Thursday, September 10, 2015

Jobs for Journalism Majors

Disclaimer: Sorry, this isn't a recruitment website!

I've had enough of people telling me that I shouldn't be in a particular industry because that's not where journalists belong. I've been told that I won't be able to practice my degree in a BPO company nor would I be able to have a blossoming career in a hospital. Who are these people to conclude that journalists cannot thrive in such industries?

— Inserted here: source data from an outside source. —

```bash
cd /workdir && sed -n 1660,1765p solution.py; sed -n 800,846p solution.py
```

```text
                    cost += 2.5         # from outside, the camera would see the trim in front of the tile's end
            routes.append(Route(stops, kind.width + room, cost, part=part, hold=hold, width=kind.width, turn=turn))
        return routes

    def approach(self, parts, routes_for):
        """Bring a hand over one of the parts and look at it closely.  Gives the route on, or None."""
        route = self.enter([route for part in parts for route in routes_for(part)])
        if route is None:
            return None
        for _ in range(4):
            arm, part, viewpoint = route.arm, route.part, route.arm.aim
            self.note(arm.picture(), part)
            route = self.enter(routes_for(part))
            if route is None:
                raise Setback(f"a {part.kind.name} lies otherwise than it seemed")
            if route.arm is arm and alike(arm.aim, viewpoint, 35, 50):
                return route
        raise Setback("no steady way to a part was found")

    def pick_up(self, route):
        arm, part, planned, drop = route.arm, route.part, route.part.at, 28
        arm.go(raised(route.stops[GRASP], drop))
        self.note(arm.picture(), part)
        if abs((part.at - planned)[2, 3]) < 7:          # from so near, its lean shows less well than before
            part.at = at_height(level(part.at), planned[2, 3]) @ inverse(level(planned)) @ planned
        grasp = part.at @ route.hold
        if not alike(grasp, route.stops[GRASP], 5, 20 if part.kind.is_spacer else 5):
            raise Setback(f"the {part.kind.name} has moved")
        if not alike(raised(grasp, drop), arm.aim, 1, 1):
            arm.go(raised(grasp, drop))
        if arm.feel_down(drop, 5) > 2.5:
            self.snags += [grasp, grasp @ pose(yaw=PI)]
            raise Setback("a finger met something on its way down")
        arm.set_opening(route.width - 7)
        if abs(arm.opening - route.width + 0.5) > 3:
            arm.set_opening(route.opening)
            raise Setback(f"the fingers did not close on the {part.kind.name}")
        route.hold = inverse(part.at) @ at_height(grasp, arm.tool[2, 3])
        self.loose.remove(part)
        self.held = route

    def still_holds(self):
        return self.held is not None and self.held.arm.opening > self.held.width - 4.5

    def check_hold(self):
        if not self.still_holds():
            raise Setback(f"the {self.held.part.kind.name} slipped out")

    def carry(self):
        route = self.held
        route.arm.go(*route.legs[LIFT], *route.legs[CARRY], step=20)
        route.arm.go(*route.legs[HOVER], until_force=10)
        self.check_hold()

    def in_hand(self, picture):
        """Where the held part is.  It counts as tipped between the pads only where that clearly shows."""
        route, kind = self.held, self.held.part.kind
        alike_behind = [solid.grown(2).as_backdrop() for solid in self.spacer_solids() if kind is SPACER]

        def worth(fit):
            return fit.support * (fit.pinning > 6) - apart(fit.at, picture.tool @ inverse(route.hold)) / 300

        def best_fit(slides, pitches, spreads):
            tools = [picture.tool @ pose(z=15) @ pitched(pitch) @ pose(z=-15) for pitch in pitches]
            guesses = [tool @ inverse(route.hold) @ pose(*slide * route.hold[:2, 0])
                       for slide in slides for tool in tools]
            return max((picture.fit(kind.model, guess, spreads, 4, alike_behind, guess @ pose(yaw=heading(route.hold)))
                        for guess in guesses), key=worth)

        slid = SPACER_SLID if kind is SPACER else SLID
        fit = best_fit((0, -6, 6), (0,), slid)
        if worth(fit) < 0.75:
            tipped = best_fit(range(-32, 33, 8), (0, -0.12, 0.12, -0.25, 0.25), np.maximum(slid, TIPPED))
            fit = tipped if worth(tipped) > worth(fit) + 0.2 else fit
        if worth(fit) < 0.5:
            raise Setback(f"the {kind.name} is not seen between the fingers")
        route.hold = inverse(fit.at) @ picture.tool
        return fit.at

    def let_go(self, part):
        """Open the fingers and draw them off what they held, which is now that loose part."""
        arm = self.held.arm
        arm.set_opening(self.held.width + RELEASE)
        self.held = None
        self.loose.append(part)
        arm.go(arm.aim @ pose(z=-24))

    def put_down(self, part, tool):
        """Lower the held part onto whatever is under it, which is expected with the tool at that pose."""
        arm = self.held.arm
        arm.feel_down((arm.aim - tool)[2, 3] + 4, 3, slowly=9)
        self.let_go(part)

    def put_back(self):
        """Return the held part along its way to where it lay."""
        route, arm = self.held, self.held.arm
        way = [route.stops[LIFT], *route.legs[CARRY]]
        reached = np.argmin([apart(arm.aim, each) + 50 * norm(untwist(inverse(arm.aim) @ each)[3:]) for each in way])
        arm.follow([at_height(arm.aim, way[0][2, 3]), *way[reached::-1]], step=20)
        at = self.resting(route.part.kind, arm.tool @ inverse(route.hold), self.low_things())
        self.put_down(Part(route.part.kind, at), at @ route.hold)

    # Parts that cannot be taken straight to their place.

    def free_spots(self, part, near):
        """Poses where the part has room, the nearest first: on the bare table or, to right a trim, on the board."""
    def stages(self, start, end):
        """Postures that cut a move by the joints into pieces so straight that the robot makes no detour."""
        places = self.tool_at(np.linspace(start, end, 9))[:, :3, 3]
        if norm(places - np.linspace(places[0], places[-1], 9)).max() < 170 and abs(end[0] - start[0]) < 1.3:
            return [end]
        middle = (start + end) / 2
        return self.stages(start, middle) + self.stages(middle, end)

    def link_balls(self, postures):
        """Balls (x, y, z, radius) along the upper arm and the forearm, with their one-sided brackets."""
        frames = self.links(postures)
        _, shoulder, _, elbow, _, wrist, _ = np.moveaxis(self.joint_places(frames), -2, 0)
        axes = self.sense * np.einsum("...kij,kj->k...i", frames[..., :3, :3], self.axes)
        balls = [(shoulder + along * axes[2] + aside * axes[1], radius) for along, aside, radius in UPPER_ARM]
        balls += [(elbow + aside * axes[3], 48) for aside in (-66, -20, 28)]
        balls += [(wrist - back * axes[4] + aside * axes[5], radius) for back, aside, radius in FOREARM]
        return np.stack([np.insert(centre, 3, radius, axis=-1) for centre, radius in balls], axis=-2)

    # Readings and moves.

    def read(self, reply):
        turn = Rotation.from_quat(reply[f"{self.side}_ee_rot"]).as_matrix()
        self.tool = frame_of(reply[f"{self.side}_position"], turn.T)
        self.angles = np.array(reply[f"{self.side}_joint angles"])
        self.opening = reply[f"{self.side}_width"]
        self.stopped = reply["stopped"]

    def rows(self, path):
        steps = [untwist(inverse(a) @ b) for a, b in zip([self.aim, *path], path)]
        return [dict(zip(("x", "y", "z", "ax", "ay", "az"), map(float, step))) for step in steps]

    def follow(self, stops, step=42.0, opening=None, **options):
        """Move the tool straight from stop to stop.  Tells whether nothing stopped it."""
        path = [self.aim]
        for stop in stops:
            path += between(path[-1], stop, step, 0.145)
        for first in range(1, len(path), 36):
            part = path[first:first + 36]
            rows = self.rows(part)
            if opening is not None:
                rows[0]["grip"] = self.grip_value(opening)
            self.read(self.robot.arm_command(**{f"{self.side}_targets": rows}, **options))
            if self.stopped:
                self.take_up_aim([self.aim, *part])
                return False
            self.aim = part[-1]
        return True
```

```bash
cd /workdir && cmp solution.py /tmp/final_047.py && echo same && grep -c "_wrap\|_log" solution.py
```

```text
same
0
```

With my experience in the workforce, I'd have to disagree with people who put me inside a box and dictate what I can and cannot do as a journalist. To date, I've been with four different companies from four different industries and by far, I believe I had been an efficient employee in each job.

Journalism majors are flexible and can easily blend in other industries apart from the Media (TV, radio, print media). Let me share the jobs I took on for the past seven years.

1. A Junior Editor in a Textbook Publishing House
Journalists are Grammar Nazis. Their command of the English language is above average and that comes in handy in the textbook publishing industry. As a junior editor, I was tasked to copy read manuscripts and make sure that our textbooks are error-free before they get published. The books we make are used by students from pre-school to high school. This means that I have to read manuscripts of English, Science, Math, Filipino, History books from cover to cover. Every day, I learn and re-learn old and new knowledge. It was fun and fulfilling knowing that you are part of the youth's education.

The Perks: I got to author a pre-school text book! Apart from the honoraria and royalties I got, it was the biggest achievement of my life. I was 24 then.

2. A Marketing Communications Supervisor in a Cosmetics Company
Yes, journalism and makeup! At first, I found it a weird combination because I used to be a plain Jane (still am, actually) who doesn't have any idea on how to apply makeup, but eventually, I learned how fun it was to be in that industry! As a marketing communications supervisor, I wrote numerous articles and edited outsources editorials for the company's partner magazines and newspapers. I also wrote scripts for the company's TV segment on a morning show. I maintained their FB fanpage and website, scheduled when our TVCs would air, conceptualized monthly campaigns, and worked with graphic artists to execute the campaigns. To be able to write decent advertorials, press releases, copies, tag lines, and various write ups, I had to learn how to use cosmetics. I joined workshops, read blogs, watched videos, and eventually learned to do my brows, blend my smokey eye shadow, apply blush on, etc.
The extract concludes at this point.